Roberto Palpacelli, detto il "Palpa", è la più grande promessa non mantenuta del tennis italiano anni '80 e '90. Un campione mancato, che poteva diventare uno dei più forti al mondo, come confermato da chiunque lo abbia incrociato.
Un campione mancato, finito in un tunnel fatto di droga e alcol: la sua carriera da tennista pluricampione non è mai decollata.
Classe 1970, nato a Pescara, figlio di Giovanni Palpacelli, ala destra di serie C che ha vestito la maglia del Cosenza e del Pescara negli anni '50, il Palpa cresce in una famiglia della media borghesia e inizia a calcare i campi in terra rossa fin da giovanissimo.

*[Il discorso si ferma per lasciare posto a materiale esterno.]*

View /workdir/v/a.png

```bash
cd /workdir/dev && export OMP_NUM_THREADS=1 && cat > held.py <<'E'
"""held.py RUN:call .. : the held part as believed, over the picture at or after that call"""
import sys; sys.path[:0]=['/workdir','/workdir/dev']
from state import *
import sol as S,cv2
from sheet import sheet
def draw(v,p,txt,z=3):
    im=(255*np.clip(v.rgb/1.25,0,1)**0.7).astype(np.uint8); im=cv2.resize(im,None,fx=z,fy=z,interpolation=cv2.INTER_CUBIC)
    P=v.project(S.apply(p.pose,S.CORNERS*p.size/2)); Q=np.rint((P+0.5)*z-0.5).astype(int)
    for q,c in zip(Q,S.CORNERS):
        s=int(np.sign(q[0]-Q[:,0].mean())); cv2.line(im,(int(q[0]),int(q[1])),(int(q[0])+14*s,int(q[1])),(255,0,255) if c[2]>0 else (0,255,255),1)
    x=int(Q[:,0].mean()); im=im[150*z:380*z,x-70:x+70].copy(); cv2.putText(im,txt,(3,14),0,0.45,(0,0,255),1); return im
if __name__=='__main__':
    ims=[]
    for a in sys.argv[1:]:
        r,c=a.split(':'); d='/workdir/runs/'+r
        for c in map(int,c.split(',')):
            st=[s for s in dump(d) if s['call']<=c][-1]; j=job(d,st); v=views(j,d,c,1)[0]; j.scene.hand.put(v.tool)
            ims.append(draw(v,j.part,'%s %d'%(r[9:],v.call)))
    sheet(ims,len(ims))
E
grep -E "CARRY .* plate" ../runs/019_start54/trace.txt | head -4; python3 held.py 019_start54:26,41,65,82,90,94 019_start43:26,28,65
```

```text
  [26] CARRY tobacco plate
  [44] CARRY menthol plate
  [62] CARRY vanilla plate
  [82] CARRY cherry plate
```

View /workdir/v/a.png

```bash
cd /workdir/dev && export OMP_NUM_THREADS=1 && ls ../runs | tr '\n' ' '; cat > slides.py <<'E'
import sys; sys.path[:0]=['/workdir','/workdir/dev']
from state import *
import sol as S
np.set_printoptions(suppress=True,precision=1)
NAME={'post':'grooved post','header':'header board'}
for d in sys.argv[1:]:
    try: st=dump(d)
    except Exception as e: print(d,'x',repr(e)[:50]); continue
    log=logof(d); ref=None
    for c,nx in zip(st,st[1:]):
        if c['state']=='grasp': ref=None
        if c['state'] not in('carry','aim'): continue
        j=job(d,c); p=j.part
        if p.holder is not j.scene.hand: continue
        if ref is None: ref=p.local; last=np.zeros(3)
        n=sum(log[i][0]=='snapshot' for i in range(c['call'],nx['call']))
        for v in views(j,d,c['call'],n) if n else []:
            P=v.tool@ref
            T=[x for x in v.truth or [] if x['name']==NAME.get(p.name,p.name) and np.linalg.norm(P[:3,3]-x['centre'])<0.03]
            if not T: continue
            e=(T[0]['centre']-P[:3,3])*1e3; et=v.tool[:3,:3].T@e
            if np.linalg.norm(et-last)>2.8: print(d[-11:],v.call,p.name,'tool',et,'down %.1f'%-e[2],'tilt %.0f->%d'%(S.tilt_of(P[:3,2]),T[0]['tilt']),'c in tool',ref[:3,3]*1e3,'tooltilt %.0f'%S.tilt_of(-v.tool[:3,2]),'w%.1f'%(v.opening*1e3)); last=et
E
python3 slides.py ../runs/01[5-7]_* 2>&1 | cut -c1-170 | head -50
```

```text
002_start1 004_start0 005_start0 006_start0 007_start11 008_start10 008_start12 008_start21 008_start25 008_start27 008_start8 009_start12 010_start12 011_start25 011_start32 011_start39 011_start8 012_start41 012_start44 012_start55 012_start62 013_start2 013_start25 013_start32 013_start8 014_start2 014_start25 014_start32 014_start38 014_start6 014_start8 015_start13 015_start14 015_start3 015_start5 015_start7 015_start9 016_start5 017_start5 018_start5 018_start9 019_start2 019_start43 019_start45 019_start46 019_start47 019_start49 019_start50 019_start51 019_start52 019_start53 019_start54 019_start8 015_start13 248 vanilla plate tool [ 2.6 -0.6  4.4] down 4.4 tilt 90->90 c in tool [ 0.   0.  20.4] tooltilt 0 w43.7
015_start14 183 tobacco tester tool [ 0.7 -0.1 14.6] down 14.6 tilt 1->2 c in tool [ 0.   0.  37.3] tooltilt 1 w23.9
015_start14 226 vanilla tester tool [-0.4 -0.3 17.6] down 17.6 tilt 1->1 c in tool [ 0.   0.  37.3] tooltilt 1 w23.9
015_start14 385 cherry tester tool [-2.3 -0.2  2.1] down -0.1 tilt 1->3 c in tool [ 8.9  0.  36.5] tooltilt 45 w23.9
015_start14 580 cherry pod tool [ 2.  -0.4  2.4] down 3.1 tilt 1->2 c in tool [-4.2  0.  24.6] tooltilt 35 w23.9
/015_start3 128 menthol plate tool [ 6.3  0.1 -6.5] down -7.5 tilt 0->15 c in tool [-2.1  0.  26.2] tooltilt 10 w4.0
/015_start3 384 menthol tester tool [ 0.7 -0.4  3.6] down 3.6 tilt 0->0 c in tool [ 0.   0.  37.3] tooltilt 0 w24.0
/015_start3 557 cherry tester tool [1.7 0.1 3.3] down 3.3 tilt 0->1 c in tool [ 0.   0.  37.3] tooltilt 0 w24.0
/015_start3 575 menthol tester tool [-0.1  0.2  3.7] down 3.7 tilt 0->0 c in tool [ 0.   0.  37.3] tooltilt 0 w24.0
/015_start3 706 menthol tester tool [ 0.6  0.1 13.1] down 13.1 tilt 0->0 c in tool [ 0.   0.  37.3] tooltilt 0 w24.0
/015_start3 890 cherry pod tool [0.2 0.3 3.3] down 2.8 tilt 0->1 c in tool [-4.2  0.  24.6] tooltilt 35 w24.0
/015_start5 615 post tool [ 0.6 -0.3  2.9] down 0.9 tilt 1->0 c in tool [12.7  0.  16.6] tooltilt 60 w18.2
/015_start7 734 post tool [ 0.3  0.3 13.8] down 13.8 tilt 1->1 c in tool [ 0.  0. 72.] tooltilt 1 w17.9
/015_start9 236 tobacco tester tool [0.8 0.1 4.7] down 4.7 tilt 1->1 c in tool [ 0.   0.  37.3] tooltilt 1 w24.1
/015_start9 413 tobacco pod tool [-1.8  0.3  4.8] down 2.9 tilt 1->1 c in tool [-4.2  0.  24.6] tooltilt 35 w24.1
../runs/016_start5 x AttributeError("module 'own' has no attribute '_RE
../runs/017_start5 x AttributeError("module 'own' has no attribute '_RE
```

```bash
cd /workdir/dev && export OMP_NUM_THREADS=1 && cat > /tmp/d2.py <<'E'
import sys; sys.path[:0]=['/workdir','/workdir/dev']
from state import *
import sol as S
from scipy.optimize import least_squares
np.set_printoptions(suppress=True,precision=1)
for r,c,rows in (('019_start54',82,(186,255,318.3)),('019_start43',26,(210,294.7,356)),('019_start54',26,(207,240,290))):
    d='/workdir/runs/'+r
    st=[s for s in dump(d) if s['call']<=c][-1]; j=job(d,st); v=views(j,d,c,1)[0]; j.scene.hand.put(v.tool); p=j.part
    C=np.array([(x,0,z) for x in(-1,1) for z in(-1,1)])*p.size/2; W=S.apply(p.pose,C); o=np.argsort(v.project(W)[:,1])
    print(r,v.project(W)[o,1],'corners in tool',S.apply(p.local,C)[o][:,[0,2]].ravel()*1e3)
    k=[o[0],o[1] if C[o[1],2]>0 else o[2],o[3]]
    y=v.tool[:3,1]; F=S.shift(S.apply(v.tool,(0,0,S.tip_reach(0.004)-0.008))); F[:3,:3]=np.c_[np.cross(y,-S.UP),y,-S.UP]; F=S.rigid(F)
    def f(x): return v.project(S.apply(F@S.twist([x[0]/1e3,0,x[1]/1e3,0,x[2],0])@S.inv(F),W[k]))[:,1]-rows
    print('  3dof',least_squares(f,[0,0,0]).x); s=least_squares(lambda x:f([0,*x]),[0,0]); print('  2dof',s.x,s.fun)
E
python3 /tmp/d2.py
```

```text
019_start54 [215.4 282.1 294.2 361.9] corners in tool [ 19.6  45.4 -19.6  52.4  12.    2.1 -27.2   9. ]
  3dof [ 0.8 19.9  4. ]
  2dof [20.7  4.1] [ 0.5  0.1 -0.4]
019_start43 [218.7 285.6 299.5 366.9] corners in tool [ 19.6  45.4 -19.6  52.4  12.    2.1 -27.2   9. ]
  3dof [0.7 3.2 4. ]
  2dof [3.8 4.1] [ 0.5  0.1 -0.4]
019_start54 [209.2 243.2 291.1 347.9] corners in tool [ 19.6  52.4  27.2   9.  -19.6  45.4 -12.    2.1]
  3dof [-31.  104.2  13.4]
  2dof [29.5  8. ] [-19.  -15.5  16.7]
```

La natura, oltre al talento per il tennis, l'ha fornito di un fisico compatto e veloce, e di un mancino naturale, combinazione da puro fuoriclasse.
Viene presto convocato in nazionale da Paolo Bertolucci e Adriano Panatta, quando un pomeriggio del 1985 dal telefono del centro tecnico del Coni parte una chiamata: «Adriano, sono Paolo, devi venire subito, qui c'è un under 16 che con gli altri non c'entra niente...devi vederlo».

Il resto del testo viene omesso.